You can’t trust Life to give you decent parents, or beautiful eyes, a fine French accent or an outstanding flair for fashion. No, Life does what it wants. It’s sneaky as a thief.
Maisie's first day of High school should be exciting, but all she wants is to escape.
Her world is lonely and chaotic, with an abusive mother and a father who’s rarely there to help.
So when Maisie, who finds refuge in her art, meets the spirited Rachel and her mother, a painter, she catches a glimpse of a very different world—one full of life, creativity, and love—and latches on.

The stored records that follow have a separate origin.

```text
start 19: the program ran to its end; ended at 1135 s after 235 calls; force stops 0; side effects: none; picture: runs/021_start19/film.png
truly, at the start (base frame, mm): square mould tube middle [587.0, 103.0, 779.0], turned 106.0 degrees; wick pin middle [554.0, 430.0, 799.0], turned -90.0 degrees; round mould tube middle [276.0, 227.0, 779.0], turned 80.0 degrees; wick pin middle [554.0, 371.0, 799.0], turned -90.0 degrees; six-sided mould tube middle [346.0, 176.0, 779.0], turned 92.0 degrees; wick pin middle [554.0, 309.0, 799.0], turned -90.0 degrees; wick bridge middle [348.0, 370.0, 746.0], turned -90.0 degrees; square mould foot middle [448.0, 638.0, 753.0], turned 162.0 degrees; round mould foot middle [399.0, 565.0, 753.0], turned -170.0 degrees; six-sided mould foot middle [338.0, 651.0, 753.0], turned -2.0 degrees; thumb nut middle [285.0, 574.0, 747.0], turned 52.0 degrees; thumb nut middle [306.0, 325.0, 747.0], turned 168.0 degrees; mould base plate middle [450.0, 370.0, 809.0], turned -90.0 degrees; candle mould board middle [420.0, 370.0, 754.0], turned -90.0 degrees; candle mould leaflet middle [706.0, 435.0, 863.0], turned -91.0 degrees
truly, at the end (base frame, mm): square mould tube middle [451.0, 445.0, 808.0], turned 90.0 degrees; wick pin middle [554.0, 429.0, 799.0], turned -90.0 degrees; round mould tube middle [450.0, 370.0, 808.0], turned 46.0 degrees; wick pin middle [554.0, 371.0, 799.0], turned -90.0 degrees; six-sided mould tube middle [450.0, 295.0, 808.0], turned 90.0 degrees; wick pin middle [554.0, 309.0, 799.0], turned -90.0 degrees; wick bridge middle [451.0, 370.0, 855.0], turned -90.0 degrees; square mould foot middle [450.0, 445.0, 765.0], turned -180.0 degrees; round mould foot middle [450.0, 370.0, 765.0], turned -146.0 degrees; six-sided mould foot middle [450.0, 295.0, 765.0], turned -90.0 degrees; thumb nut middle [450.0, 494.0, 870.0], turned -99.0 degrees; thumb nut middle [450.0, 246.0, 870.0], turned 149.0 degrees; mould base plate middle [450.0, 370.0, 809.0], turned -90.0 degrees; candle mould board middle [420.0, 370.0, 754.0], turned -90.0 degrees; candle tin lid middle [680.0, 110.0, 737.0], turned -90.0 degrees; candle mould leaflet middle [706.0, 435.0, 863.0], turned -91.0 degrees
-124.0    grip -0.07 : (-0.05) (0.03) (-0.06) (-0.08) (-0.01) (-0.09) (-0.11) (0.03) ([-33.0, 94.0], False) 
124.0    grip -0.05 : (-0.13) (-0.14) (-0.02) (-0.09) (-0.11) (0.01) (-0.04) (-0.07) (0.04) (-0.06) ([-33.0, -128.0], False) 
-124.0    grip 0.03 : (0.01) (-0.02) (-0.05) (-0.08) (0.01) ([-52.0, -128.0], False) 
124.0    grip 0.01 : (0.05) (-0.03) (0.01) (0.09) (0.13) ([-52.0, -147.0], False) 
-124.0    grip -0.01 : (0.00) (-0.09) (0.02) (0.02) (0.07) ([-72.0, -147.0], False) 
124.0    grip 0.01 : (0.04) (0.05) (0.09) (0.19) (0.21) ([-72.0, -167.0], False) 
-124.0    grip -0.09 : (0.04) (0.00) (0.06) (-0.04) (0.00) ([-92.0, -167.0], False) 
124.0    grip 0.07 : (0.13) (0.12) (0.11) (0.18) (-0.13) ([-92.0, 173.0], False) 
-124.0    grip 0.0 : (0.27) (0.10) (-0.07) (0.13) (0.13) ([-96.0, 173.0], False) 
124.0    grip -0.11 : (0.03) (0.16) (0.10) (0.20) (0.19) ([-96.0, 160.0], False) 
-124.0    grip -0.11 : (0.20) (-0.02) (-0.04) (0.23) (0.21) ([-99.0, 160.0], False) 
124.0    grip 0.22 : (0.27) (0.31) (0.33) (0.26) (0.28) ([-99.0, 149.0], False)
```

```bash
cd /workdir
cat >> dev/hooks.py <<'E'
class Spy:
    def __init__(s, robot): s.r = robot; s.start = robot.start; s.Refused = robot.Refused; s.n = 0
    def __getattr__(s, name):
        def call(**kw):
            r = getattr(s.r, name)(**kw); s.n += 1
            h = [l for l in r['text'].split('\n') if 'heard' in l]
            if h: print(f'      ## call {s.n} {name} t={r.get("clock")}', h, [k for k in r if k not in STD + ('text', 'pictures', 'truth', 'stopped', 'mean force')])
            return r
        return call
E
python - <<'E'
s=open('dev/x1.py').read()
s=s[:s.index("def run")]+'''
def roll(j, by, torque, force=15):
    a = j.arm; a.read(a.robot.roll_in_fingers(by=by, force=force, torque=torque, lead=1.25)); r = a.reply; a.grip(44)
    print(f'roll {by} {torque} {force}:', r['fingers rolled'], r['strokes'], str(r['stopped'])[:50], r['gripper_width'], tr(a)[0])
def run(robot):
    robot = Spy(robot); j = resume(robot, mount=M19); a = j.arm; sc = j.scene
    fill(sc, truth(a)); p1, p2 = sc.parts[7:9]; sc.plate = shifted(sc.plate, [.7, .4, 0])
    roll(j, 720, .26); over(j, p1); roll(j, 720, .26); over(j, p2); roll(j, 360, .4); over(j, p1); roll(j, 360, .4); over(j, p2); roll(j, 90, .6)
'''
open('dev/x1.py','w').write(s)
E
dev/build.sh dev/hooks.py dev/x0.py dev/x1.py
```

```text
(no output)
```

But as she discovers her strengths through Rachel’s family, Maisie, increasingly desperate, finds herself risking new friendships, and the very future she's searching for.
An Imprint Book
PUBLISHERS WEEKLY
In 1960, budding artist Maisie reflects on her tumultuous freshman year in the Bronx's Parkchester community. Maisie's home is no refuge from her noisy neighborhood when her Hungarian-American mother isn't battling it out with her father, she is abusive, belittling Maisie and sometimes turning violent. Maisie uses drawing to escape but still feels like "one quarter of a human being,/ three-quarters longing,/ drowning in emptiness" until she meets Rachel, a girl whose home life is everything Maisie wishes hers was. In Rachel's bohemian household, Maisie finds it easy to open up to Rachel's mother, an oil painter, who quickly becomes her mentor. But as Maisie comes into herself, her attraction to Rachel's gorgeous boyfriend could ruin her newfound happiness. Best known for her picture books, Bottner (What a Cold Needs) draws on all five senses to evoke Maisie's chaotic world, using expressive verse to portray "what it's like for me," from the dark atmosphere of her home to the bright environments of Rachel's house and her mother's art studio. Though outside issues make the story line seem scattered at times, the book's subject matter and themes remain timeless. Ages 14 up.